Rather than viewing "Jelly Bean" as Android's equalizer to iOS, Marcus Kazmierczak, vice president of engineering at BabyCenter.com, says Google had already reached that milestone: "Both can do pretty much everything you want to do. They're on par."
Developers are taking notice of features such as Google Now, an enhancement to Google search for pinpointing information such as traffic conditions and sports updates based on users' past behavior. "The thing that interested me was the Google Now feature," Kazmierczak says.
What stood out to ARO's Clifton are smoother interactions in the UI and the improved accessibility. "I'm glad to see they're putting a lot more interaction in accessibility" for people with visual impairments, he says.

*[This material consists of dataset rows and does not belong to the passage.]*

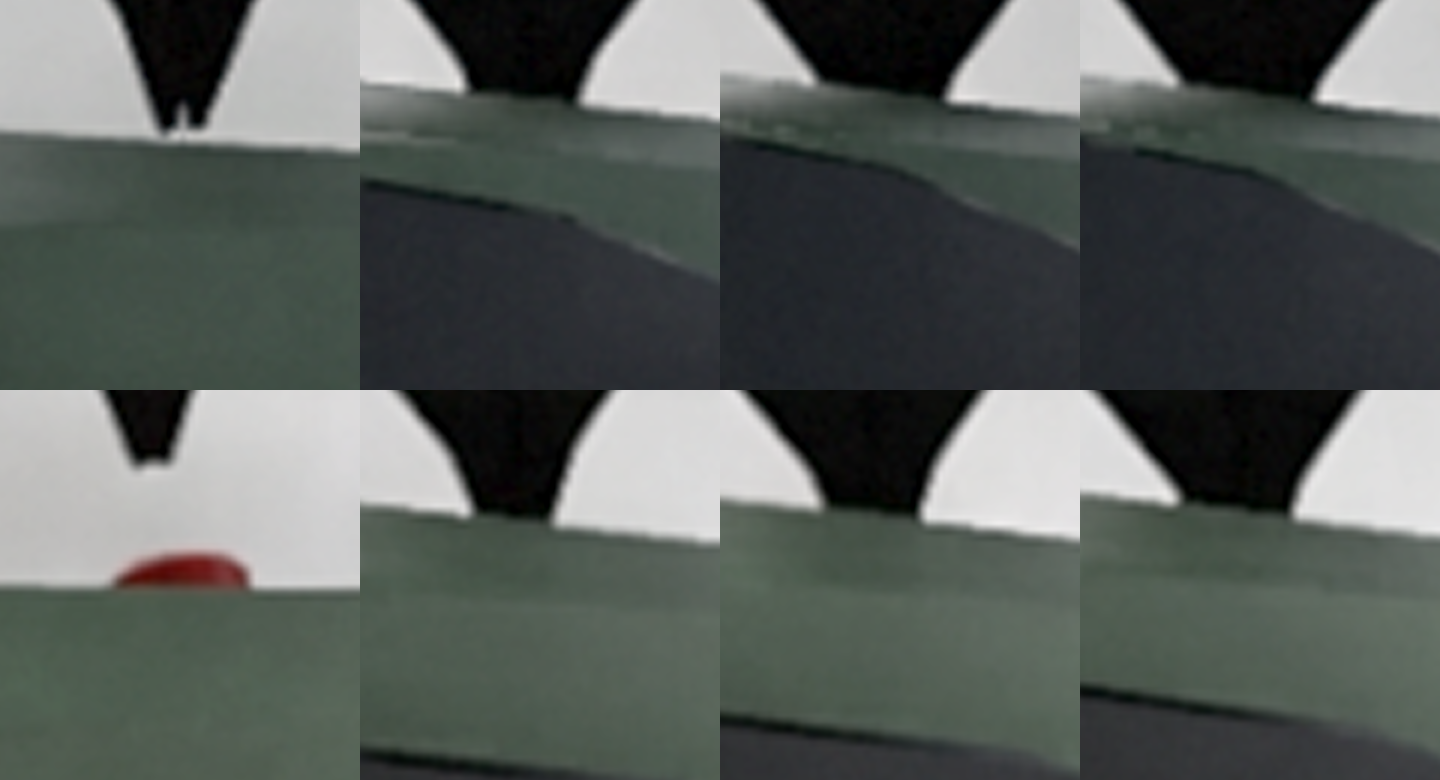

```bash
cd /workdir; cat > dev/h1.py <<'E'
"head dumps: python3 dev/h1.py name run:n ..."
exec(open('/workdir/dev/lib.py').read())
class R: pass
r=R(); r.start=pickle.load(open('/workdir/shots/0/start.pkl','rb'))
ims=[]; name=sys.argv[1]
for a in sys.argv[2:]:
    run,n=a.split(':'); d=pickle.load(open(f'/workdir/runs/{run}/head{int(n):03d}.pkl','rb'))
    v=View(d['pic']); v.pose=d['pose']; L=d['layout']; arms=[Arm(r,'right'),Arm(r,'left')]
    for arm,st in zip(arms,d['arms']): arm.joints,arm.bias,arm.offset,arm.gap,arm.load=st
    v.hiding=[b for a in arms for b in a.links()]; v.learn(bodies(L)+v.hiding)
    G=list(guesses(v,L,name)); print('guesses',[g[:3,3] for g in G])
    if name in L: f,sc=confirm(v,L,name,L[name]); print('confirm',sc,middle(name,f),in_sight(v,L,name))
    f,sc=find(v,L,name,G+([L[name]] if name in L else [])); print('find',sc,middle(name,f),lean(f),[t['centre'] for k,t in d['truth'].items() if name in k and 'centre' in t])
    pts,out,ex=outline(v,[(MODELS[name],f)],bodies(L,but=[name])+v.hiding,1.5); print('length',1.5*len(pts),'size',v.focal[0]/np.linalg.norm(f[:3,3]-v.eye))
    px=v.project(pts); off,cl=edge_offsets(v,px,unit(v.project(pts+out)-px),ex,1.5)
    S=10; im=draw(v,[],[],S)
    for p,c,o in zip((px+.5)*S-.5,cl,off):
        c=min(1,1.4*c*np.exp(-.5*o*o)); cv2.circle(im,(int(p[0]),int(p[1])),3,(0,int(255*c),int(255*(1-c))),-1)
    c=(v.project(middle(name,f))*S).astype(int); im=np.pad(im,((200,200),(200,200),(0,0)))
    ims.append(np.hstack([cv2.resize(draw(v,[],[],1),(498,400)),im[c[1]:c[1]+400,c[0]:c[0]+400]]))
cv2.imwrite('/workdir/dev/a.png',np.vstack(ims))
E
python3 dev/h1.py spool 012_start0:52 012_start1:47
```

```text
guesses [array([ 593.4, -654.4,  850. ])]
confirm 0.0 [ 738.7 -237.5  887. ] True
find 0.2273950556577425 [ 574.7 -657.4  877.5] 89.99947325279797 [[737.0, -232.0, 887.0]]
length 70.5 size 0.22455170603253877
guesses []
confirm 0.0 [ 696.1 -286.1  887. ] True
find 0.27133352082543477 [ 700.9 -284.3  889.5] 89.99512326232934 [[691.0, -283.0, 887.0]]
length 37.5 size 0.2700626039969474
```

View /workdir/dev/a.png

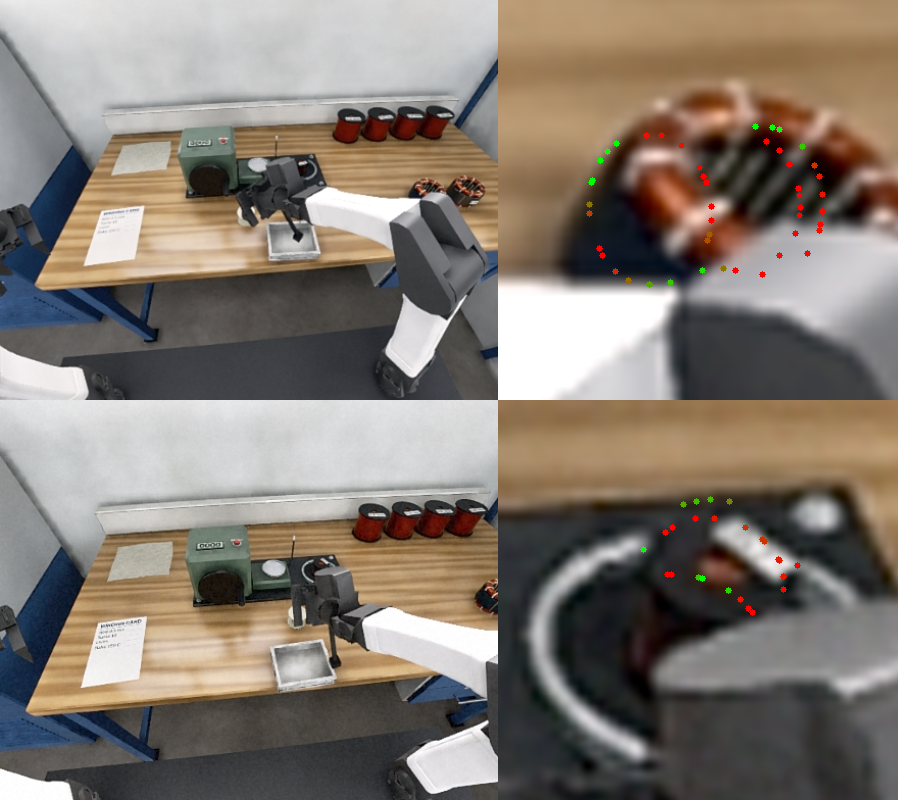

"The drop-down [capabilities on the interface] and everything else is very slick," says Greg Hohenbrink, manager of enterprise portals, collaboration, and content management at Scotts Miracle-Gro. More fluid gesture swipes on "Jelly Bean" devices are a plus for version 4.1, says Chris Schoenfeld, a developer in the future technologies group at book publisher Pearson. "They're paying a lot more attention to some rough corners in Android that need to be ironed out a little bit, and it's really good to see that," he says. Gesture swipes on Android have historically been problematic, he notes.
Also welcome were the enhanced widget capabilities in "Jelly Bean." "One really subtle thing that I really appreciated was the ability to move widgets to the different home screens" and have them resize themselves, says Blake Cicheskie, a computer engineering student at the University of Florida. "I had an [Android] 'Ice Cream Sandwich' tablet, where that became an issue sometimes when I wanted to add widgets or delete widgets."
Meanwhile, Cicheskie says the Project Butter visual performance improvements -- which ensure that all apps and processes refresh the screen at the same intervals -- "are really going to shine," he says. "It's really going to make Android much more smoother." Activision's Drulea also praises the visual improvements: "The most impressive things to me were probably the visual enhancements -- the frame rate and the responsiveness. ... That's pretty cool."
Another student, Apoorva Bansal of the University of Michigan, cites the new cards capabilities in search for presenting related information in one place. "That was definitely an improvement on the UI."